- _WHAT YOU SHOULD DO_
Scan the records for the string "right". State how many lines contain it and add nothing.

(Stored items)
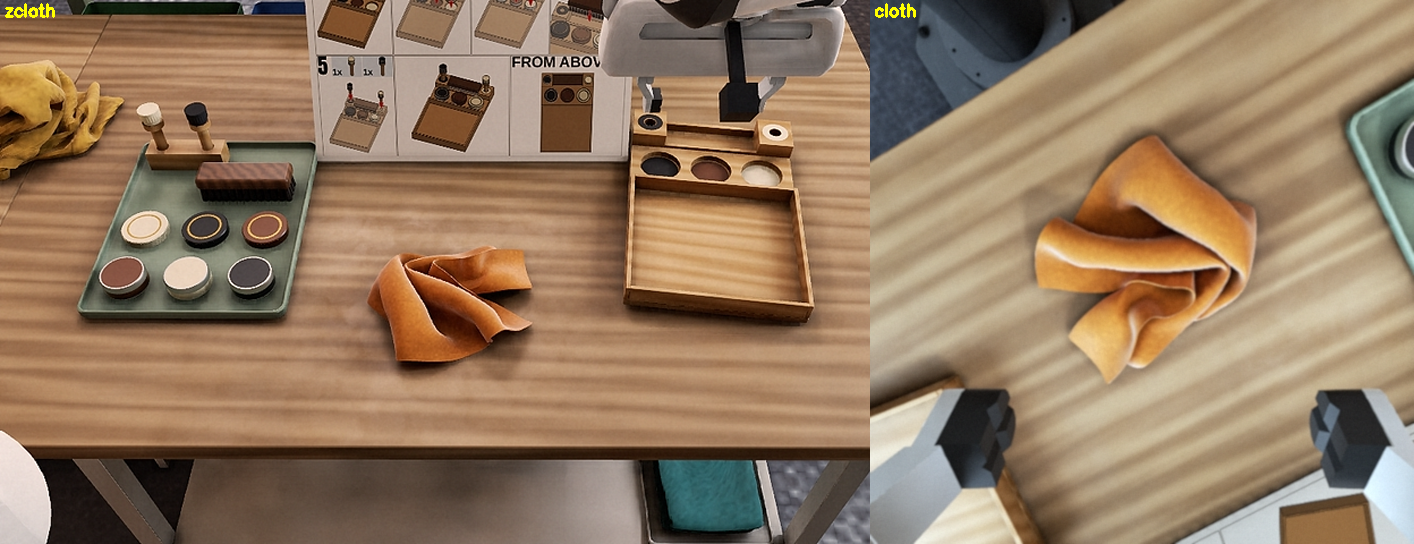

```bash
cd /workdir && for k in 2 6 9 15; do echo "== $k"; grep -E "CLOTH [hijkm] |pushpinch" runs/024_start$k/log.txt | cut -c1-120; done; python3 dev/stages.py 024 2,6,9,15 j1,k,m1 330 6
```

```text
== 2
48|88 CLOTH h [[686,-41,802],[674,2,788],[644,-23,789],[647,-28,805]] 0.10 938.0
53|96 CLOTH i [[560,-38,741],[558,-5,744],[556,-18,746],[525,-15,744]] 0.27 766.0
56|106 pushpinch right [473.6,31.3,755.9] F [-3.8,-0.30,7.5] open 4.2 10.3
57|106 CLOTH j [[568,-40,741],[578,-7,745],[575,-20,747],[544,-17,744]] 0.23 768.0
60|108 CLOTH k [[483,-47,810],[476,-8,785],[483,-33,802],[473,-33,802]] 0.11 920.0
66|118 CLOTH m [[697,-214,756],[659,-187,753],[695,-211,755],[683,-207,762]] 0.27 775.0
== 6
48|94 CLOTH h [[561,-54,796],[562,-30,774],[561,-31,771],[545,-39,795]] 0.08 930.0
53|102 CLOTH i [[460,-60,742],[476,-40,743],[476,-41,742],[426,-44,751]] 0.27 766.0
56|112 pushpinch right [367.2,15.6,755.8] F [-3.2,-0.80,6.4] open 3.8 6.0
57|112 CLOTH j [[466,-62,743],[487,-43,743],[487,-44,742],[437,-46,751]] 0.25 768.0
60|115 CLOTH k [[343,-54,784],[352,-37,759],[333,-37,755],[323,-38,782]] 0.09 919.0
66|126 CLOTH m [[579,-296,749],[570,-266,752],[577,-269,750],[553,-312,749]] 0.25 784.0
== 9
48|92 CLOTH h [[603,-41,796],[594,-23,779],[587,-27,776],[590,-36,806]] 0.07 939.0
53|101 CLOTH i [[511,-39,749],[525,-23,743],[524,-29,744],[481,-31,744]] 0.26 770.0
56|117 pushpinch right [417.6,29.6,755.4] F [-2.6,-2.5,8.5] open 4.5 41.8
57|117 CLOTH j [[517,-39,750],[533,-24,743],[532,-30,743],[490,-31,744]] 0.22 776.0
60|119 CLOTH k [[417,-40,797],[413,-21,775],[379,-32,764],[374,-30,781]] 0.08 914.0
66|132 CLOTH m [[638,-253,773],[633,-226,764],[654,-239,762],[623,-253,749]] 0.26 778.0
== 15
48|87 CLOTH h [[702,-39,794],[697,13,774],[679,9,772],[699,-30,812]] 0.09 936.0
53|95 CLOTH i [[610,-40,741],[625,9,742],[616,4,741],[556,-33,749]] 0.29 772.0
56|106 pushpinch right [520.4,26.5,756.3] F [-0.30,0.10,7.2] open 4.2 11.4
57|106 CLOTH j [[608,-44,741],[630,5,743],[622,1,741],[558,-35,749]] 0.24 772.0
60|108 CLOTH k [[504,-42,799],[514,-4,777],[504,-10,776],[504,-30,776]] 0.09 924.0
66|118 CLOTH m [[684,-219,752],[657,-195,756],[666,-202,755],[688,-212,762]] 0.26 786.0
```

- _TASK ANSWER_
4